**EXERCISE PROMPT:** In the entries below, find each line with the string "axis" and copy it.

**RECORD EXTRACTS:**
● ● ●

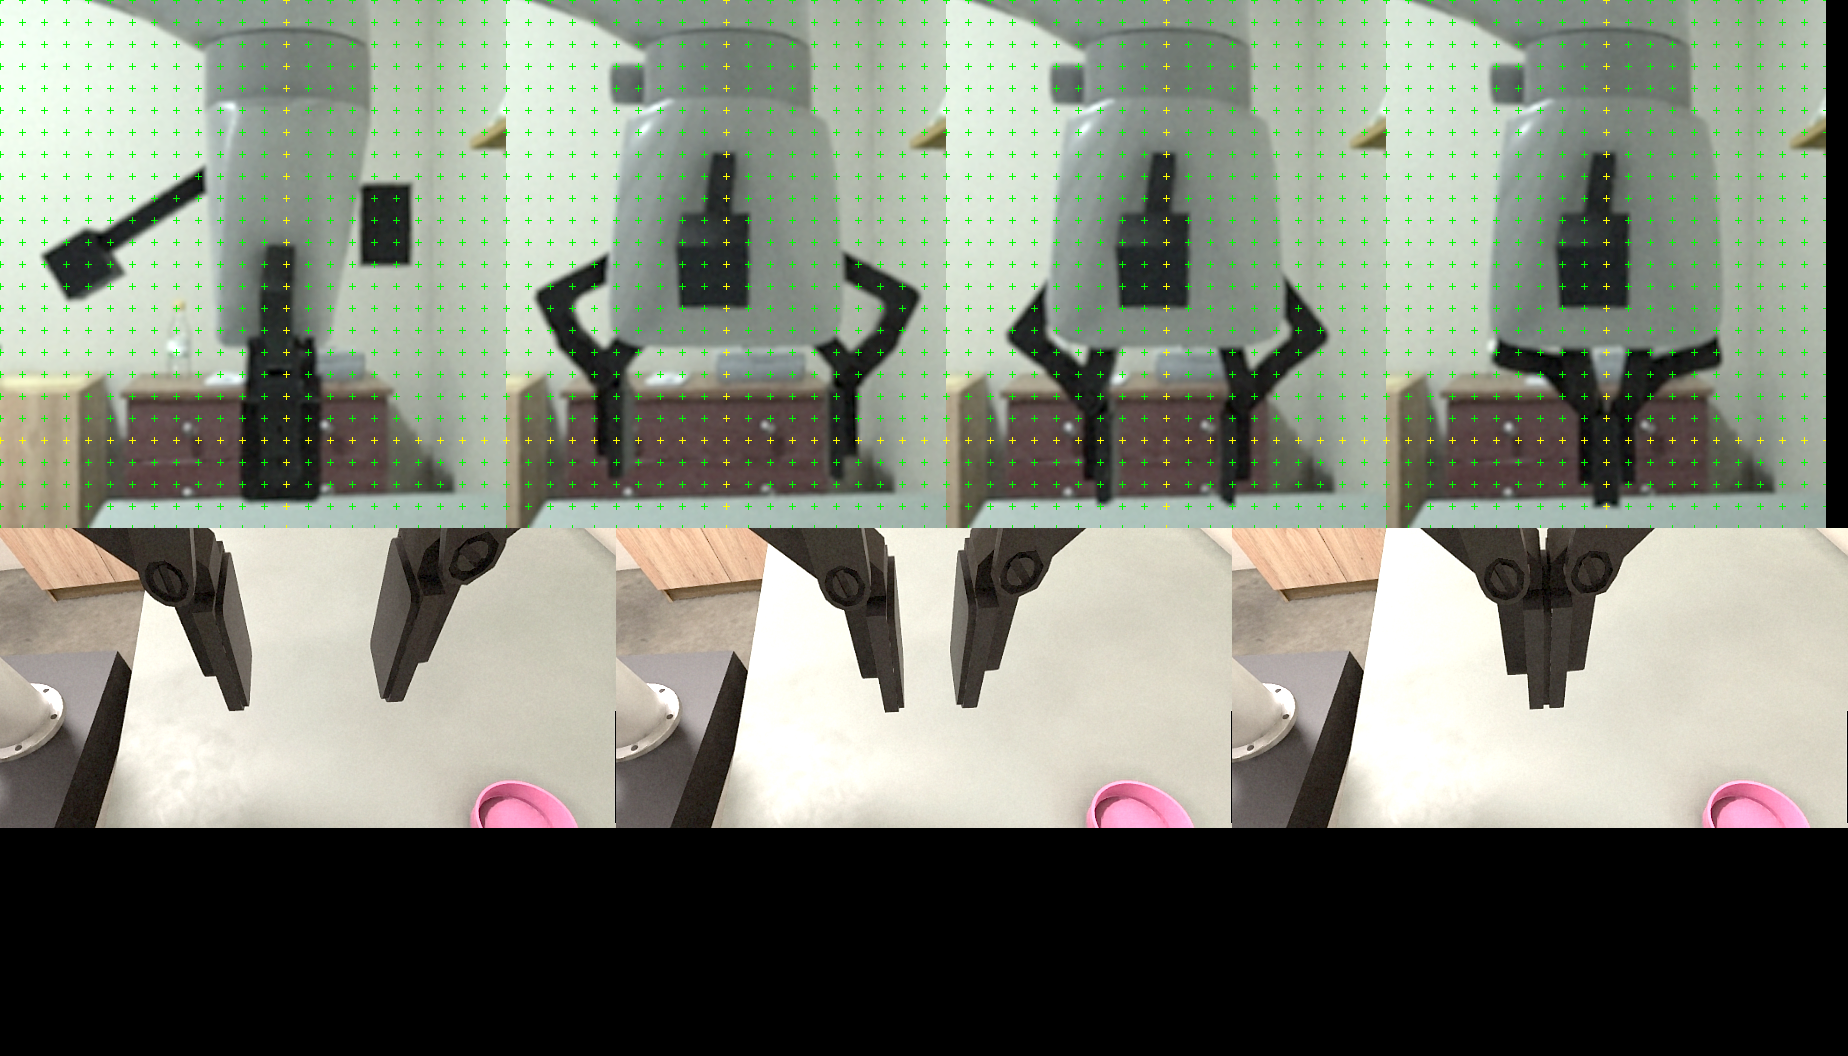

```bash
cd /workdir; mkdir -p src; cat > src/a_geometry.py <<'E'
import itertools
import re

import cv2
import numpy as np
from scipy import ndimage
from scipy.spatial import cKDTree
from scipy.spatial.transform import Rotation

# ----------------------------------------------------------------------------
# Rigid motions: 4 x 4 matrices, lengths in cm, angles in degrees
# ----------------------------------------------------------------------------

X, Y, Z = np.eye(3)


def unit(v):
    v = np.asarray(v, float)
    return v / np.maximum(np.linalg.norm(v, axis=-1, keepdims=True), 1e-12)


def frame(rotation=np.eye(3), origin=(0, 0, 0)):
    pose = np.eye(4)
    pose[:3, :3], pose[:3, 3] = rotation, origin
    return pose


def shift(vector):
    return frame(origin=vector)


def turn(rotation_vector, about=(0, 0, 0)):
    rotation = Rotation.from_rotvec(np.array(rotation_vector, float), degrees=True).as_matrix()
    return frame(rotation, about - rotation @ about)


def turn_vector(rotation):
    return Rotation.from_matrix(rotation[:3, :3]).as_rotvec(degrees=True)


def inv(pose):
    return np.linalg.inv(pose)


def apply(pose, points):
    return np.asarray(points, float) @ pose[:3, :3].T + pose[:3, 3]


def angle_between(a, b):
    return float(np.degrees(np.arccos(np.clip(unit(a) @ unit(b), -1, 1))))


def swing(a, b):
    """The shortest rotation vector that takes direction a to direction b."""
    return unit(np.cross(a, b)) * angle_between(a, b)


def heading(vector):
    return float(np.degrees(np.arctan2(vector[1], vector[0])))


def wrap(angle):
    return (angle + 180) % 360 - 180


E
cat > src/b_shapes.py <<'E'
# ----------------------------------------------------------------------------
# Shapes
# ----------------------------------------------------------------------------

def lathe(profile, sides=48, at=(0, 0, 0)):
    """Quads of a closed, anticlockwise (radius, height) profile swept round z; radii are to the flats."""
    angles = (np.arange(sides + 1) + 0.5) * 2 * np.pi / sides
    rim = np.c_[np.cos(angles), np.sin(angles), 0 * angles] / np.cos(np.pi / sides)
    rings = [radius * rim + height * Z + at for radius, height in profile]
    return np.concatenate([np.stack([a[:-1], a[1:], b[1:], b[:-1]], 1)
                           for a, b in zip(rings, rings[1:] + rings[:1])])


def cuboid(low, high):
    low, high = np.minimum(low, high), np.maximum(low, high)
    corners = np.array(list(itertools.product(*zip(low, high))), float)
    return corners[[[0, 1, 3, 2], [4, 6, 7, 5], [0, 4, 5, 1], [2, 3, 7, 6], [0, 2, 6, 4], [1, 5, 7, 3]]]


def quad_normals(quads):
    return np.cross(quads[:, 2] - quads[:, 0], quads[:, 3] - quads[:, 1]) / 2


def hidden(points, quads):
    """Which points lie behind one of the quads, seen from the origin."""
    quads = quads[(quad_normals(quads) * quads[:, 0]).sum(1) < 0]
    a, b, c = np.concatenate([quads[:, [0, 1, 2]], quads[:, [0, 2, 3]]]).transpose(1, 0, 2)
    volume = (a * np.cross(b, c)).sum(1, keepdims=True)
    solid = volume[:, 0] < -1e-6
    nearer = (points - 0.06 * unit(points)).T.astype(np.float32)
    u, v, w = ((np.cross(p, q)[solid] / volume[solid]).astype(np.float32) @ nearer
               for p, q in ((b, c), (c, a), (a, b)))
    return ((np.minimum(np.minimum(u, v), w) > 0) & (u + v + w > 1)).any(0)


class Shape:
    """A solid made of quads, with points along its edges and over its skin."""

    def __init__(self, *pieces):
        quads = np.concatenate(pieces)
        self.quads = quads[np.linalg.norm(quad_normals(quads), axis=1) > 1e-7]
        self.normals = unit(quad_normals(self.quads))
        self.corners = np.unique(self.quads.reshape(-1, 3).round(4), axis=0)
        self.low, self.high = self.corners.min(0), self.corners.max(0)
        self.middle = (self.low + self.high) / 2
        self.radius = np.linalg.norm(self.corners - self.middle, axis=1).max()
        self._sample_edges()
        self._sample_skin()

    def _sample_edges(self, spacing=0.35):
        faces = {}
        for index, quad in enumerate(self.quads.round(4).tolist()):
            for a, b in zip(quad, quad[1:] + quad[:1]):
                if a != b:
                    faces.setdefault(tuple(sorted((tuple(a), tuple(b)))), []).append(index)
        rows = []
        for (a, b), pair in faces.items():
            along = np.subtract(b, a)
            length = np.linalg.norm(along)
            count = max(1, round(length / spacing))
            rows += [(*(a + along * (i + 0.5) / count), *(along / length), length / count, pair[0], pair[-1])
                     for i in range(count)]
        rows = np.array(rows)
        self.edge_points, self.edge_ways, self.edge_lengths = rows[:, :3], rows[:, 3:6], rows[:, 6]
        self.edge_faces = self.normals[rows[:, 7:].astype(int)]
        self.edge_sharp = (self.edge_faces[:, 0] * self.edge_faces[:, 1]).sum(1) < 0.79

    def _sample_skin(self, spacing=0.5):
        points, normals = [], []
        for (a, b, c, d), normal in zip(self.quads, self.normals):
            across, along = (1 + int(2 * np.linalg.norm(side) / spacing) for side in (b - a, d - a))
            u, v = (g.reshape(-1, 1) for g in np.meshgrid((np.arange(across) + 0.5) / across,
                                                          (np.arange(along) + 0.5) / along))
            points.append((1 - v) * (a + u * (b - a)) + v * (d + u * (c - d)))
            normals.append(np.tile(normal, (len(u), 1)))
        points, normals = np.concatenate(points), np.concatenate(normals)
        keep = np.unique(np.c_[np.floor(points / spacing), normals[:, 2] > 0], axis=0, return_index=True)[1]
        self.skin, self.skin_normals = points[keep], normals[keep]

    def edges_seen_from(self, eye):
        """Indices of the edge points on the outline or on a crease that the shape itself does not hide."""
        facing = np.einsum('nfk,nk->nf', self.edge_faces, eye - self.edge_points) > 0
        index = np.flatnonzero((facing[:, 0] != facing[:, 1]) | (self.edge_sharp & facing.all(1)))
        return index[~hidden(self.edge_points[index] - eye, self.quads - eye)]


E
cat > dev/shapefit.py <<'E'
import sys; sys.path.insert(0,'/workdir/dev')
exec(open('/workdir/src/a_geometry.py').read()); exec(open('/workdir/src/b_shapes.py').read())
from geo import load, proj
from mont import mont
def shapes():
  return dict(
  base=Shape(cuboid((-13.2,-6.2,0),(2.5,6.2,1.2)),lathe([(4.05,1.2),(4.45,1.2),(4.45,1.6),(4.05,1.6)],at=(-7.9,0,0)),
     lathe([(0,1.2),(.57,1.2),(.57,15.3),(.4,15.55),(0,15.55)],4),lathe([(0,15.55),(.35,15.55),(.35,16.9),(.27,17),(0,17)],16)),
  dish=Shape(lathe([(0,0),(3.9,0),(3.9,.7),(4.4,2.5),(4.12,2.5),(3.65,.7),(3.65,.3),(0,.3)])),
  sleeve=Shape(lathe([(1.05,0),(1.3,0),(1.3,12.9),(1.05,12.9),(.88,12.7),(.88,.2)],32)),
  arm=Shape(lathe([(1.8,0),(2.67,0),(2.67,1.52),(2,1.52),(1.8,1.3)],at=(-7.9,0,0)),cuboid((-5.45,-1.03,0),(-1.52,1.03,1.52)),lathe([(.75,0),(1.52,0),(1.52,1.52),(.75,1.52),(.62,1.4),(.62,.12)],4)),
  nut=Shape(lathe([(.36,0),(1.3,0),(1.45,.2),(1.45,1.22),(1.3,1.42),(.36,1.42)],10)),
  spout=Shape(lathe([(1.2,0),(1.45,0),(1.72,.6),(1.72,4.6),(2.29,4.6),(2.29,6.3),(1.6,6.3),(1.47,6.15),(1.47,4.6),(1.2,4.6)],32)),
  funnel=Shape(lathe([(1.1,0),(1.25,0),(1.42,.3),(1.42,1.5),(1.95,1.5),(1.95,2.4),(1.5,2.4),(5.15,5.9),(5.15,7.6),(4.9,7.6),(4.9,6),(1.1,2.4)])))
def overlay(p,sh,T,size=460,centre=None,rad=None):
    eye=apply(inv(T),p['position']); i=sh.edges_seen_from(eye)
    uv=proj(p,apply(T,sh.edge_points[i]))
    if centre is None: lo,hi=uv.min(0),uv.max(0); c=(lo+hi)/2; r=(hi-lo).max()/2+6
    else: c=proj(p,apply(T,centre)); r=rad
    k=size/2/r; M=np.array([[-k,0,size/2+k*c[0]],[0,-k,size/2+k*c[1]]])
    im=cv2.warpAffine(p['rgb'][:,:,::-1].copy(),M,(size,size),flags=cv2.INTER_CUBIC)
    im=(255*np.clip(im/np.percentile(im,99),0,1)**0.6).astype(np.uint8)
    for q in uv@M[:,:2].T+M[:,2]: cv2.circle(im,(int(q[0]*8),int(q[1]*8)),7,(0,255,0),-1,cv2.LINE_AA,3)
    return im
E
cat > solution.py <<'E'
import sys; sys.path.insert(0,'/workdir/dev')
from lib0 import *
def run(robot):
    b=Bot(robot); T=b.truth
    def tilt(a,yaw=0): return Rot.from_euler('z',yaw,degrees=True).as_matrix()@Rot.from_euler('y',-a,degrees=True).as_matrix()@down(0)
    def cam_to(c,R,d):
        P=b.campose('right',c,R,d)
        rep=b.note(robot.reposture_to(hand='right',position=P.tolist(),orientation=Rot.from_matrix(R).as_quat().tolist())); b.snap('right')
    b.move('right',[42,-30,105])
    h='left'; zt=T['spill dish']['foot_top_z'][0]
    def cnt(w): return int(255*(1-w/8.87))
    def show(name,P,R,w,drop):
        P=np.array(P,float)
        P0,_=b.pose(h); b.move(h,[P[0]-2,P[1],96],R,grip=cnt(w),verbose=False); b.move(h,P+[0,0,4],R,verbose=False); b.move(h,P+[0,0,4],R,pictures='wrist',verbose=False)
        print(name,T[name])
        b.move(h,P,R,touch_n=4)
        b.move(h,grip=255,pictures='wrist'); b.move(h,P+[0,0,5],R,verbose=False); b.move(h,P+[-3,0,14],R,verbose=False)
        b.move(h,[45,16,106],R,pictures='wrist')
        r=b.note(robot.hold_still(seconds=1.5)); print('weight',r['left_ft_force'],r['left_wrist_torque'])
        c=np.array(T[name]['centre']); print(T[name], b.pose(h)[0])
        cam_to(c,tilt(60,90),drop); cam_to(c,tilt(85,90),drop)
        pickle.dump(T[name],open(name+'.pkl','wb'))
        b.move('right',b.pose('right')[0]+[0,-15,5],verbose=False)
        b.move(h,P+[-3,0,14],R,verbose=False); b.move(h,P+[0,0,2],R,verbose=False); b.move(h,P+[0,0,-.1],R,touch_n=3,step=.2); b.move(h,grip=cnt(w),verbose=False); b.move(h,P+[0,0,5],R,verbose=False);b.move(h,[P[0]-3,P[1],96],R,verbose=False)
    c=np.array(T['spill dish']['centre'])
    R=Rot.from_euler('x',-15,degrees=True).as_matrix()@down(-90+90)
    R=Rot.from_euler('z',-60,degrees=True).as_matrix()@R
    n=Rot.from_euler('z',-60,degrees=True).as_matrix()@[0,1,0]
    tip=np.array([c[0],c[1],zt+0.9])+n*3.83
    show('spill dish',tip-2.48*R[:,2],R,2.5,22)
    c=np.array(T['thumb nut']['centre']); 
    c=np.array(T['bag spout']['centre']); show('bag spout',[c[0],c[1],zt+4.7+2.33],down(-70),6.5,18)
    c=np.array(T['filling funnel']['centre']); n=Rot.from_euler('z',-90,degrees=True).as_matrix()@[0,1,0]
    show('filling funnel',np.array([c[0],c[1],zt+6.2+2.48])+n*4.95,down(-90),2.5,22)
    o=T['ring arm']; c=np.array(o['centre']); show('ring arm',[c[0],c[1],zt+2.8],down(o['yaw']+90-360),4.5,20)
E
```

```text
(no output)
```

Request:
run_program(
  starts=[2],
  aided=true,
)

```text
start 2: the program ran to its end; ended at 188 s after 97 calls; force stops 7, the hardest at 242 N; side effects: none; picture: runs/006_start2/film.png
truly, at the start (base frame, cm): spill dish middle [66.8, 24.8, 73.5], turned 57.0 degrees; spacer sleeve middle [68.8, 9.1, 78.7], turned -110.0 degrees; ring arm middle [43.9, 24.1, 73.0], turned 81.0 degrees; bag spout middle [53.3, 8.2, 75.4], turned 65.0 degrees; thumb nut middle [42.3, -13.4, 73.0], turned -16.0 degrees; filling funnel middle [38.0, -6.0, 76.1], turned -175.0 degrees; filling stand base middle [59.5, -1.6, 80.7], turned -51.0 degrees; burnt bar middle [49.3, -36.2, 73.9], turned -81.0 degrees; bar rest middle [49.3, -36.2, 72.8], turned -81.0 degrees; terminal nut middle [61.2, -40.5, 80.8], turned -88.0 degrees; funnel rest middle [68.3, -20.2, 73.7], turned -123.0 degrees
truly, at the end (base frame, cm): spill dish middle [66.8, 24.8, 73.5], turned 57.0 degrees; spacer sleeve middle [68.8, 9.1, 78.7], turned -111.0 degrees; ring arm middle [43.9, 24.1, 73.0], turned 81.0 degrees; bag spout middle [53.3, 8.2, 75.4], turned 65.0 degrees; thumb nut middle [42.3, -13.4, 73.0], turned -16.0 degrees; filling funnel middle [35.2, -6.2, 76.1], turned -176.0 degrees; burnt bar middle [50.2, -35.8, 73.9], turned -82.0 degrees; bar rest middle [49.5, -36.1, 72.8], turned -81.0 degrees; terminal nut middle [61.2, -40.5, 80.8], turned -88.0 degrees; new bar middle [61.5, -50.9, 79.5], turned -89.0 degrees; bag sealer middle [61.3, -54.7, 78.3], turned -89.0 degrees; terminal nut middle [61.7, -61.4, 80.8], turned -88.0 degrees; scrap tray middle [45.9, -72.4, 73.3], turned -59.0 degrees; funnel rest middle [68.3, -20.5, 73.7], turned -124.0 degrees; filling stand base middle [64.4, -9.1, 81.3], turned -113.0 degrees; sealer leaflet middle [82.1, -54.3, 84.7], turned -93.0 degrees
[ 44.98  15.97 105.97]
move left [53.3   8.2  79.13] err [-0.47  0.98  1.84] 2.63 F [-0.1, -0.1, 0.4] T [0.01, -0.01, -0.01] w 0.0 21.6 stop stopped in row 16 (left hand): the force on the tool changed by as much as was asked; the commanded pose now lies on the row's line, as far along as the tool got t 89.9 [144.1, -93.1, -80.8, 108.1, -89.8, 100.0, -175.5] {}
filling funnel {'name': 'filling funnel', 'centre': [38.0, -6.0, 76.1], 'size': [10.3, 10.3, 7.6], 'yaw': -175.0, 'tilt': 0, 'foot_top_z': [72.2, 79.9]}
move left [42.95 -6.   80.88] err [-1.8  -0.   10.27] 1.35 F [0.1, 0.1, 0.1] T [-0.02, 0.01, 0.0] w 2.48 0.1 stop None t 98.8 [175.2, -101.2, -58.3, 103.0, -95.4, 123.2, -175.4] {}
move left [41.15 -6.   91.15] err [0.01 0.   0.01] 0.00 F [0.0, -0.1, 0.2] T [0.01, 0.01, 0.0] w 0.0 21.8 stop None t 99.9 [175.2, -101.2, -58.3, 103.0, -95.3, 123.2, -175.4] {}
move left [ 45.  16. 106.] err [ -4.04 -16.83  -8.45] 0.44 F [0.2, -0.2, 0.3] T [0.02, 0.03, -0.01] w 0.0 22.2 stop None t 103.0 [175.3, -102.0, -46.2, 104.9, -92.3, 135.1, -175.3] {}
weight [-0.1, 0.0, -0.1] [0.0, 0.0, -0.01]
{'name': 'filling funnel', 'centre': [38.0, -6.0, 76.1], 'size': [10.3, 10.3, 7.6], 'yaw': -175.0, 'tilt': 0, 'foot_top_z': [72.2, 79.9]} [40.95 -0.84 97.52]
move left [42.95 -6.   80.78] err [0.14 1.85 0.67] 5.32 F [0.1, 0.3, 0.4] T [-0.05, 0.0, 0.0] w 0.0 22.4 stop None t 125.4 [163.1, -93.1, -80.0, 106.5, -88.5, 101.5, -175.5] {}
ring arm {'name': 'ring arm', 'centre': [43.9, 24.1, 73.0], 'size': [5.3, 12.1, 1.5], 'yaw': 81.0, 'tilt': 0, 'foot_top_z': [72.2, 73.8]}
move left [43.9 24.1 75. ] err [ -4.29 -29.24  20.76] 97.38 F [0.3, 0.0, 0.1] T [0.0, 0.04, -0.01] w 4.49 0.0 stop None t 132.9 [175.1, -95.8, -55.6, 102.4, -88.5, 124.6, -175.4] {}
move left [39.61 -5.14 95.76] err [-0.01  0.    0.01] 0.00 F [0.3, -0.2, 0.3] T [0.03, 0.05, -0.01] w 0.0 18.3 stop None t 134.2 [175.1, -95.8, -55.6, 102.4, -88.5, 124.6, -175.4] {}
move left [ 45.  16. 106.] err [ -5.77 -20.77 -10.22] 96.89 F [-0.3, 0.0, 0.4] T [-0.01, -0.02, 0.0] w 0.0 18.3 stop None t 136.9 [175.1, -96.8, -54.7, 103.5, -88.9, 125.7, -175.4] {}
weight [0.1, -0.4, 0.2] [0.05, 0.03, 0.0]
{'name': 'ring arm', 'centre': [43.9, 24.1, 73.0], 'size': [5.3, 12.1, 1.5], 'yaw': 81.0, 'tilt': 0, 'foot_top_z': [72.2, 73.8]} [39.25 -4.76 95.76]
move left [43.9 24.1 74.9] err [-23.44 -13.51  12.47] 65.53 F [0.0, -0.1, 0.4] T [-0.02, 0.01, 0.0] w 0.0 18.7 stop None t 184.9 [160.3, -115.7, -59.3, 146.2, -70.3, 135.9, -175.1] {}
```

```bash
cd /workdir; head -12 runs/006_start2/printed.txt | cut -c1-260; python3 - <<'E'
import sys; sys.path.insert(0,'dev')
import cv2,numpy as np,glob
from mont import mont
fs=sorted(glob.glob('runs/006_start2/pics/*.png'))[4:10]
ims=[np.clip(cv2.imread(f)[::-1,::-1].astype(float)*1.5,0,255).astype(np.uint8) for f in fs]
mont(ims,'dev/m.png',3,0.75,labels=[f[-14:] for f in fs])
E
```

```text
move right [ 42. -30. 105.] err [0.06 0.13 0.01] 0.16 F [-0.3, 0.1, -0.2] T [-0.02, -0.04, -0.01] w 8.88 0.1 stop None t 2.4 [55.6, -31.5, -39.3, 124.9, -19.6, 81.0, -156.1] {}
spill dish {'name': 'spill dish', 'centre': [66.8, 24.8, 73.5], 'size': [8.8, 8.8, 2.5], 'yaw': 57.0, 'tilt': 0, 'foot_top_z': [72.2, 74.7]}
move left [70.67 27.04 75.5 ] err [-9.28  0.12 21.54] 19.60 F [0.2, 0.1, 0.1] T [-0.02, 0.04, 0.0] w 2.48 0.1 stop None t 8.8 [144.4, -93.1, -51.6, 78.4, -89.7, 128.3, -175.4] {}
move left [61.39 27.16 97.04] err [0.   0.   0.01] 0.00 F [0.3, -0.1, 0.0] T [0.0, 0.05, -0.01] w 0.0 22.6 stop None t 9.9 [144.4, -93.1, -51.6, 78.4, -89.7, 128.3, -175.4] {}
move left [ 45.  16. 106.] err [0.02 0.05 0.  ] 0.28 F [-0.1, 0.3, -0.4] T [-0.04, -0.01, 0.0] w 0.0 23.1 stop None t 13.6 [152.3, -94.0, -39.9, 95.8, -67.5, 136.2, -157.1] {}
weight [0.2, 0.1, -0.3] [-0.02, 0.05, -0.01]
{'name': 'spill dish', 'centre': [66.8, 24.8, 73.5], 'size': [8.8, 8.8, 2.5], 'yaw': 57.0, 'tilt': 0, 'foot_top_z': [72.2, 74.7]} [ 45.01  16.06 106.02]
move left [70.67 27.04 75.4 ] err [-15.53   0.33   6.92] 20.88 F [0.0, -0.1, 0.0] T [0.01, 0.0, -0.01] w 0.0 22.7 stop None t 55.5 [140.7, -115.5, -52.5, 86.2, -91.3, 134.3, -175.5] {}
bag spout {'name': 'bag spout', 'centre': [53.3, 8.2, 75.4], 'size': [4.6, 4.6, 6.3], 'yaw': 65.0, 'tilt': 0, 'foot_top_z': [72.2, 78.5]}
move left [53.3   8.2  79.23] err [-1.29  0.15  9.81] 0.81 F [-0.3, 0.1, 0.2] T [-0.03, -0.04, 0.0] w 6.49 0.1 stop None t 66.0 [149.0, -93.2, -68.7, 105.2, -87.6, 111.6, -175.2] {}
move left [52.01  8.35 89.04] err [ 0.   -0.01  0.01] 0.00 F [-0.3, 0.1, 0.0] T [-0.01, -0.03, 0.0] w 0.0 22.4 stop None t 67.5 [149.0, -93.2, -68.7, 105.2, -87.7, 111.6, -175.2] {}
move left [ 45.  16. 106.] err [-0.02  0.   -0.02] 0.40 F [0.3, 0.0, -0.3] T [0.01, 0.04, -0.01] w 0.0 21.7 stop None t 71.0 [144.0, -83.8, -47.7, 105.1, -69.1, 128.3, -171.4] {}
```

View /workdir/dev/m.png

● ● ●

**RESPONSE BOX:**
    return v / np.maximum(np.linalg.norm(v, axis=-1, keepdims=True), 1e-12)
        self.quads = quads[np.linalg.norm(quad_normals(quads), axis=1) > 1e-7]
        self.corners = np.unique(self.quads.reshape(-1, 3).round(4), axis=0)
        self.radius = np.linalg.norm(self.corners - self.middle, axis=1).max()
        keep = np.unique(np.c_[np.floor(points / spacing), normals[:, 2] > 0], axis=0, return_index=True)[1]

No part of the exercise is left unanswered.